Schwäbische Zeitung (Friedrichshafen)
Wenn „Gloria in Excelsis Deo“zum Hit wird
Mit den Sternsingern unterwegs von Tür zu Tür in Friedrichshafen
FRIEDRICHSHAFEN - Milena ist konzentriert. Sie versucht die Blicke von Madita, Lilly und Dilay auf sich zu ziehen. „Gloria“, sagt sie bestimmt, aber leise. Die anderen nicken und stimmen das Kirchenlied „Gloria in Excelsis Deo“an – dieser Moment wiederholt sich an dem Nachmittag immer und immer wieder. „Das Lied ist einfach unser Lieblingslied“, sagt Milena, als sie die Treppe von einem Mehrfamilienhaus hinuntersteigt.
Die vier Mädchen sind als Sternsinger in der Gemeinde unterwegs. Dabei werden sie von Kriemhild Herrmann begleitet. Insgesamt 50 Jungen und Mädchen ziehen in dieser Woche an jedem Nachmittag von der katholischen Kirche St. Petrus Canisius los und gehen in der Innenstadt von Haustür zu Haustür, um Geld für Kinder in Indien zu sammeln. Am Samstagnachmittag wird in einem Gottesdienst verkündet, wieviel Geld dabei zusammengekommen ist.
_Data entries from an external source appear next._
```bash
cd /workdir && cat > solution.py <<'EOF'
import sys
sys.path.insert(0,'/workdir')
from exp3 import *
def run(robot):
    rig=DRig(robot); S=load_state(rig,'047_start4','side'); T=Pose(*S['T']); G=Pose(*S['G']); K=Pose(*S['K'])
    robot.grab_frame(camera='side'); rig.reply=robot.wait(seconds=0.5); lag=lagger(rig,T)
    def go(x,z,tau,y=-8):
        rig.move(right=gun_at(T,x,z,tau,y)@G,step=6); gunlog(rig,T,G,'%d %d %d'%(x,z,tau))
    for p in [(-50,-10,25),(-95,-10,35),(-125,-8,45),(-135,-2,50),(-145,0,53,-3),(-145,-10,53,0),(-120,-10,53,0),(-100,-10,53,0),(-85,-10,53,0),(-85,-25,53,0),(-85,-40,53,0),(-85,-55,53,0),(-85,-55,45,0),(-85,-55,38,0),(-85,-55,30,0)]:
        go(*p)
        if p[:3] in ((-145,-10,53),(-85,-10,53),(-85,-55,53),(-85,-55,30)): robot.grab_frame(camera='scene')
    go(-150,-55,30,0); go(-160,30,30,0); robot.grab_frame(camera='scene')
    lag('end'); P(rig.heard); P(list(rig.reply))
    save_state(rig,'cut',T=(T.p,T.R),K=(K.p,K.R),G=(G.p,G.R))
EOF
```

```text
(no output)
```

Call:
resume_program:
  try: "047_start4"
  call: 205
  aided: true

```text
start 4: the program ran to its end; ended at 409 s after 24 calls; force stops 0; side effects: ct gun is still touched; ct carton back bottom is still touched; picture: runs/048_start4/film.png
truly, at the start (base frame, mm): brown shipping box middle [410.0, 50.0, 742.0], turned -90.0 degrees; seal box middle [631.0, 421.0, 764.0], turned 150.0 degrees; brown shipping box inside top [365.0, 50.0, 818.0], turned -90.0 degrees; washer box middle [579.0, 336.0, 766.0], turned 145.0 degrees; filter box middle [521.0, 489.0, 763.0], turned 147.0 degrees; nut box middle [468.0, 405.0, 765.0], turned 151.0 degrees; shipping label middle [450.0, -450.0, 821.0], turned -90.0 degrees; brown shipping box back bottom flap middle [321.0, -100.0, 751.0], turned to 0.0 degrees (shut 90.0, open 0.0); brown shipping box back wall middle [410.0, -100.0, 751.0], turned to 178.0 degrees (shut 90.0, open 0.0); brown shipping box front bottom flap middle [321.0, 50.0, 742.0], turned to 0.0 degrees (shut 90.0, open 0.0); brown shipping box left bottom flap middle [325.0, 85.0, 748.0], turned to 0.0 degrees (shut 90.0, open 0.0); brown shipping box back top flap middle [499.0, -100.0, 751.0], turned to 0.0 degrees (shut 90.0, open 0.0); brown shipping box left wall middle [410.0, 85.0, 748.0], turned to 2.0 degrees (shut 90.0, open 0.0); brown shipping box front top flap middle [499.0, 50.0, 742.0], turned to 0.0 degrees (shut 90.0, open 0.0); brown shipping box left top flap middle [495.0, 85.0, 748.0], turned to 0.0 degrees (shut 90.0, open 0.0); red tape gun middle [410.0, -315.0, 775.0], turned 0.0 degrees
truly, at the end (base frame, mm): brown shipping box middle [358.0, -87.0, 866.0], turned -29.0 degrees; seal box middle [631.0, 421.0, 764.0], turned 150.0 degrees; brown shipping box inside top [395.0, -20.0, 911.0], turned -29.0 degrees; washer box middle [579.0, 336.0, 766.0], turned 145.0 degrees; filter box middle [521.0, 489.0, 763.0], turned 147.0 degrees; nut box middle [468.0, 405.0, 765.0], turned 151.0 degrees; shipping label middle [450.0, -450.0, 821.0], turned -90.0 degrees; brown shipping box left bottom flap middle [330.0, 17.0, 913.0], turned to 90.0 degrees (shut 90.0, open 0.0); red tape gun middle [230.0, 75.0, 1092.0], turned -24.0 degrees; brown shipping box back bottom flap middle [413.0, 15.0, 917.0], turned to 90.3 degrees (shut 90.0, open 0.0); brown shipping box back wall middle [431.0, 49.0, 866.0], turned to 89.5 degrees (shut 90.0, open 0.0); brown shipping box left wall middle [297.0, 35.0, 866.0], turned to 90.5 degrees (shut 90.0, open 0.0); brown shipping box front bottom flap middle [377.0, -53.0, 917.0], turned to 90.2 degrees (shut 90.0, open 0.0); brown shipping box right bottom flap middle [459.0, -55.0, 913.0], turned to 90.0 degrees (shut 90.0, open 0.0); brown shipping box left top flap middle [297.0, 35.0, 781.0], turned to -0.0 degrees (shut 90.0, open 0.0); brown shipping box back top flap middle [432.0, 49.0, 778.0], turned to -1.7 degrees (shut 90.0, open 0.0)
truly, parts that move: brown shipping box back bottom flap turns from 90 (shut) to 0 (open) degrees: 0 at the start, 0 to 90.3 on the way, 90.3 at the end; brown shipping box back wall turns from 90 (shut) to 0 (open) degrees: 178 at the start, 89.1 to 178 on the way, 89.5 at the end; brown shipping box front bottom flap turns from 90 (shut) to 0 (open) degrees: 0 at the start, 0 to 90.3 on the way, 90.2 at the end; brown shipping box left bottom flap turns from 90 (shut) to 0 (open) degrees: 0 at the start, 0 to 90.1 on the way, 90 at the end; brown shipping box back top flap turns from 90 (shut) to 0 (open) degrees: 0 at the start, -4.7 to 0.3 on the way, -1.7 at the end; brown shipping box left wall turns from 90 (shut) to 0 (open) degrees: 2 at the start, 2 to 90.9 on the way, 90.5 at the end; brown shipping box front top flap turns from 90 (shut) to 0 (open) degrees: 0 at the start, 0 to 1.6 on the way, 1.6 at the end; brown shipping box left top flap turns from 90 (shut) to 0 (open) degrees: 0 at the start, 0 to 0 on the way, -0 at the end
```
Am 2. Januar waren die Mädchen zum ersten Mal unterwegs. „Es war gut“, sagt Lilly. Alle seien nett gewesen – bis auf einen. „Ein Mann hat zu uns gesagt, dass er uns nicht aufmachen kann, weil er seine Zähne putzen muss“, sagt Madita, die das wohl nicht so recht geglaubt hat. Auch am Mittwochnachmittag stehen die Mädchen vor einigen verschlossenen Türen. Doch die meisten freuen sich, die Sternsinger zu sehen und ihren Segen entgegenzunehmen.
Kreide, die gesegnet ist
So auch Familie Szarowski, bei der die Kinder hineingebeten werden. Nachdem die Mädchen ihren Segen aufgesagt und ihr Lieblingslied gesungen haben, kümmert sich Kriemhild Herrmann darum, wo C+M+B sowie die aktuelle Jahreszahl stehen soll. Die Hausherrin entscheidet sich für die Wohnzimmertür und für die klassische Art mit Kreide – seit einigen Jahren verteilen die Weisen aus dem Morgenland auch Klebebändchen mit der Aufschrift. Hausherr Siegmund Szarowski greift zum Schrank und holt Kreide hervor und wird zugleich von seiner Frau zurechtgewiesen. „Wir müssen doch die gesegnete Kreide von der Kirche nehmen“, sagt seine Frau. Siegmund Szarowski zieht die Schultern zu den Ohren und lacht.
Die Mädchen ziehen weiter. Schließlich haben sie noch einige Haustüren vor sich und ein Ziel: Geld sammeln. Für wen die Spenden sein sollen, wissen die Mädchen genau. „Das Geld ist für arme Kinder in Indien, die ganz früh am Morgen aufstehen müssen, um zu arbeiten“, sagt die sechsjährige Madita und reißt die Augen ein stückweit auf. „Es ist wichtig, dass wir das Geld sammeln“, sagt Dilay.
Sammeln für arme Kinder
Doch auch, wenn es den Mädchen wichtig ist, Spenden für Gleichaltrige zu sammeln, freuen sie sich über Bonbons und Schokolade, die es an der einen oder anderen Haustür für sie gibt. Zurück auf der Straße werden die Bonbons gleich gekostet und die kleinen Täfelchen Schokolade schon mal grob aufgeteilt. Madita verzieht das Gesicht. „Das Bonbon ist sauer, ich will es ausspucken“, sagt sie. Sie kommt ihrem Wunsch nach, schließlich klingeln die anderen schon an der nächsten Haustür.
Für Lilly gibt es eine einfache Erklärung, wieso sich die Mädchen an jeder Haustür für das Lied „Gloria in Excelsis Deo“entscheiden. „Es ist so einfach“, sagt sie und lächelt. Und eben so muss ein Hit sein: eingängig.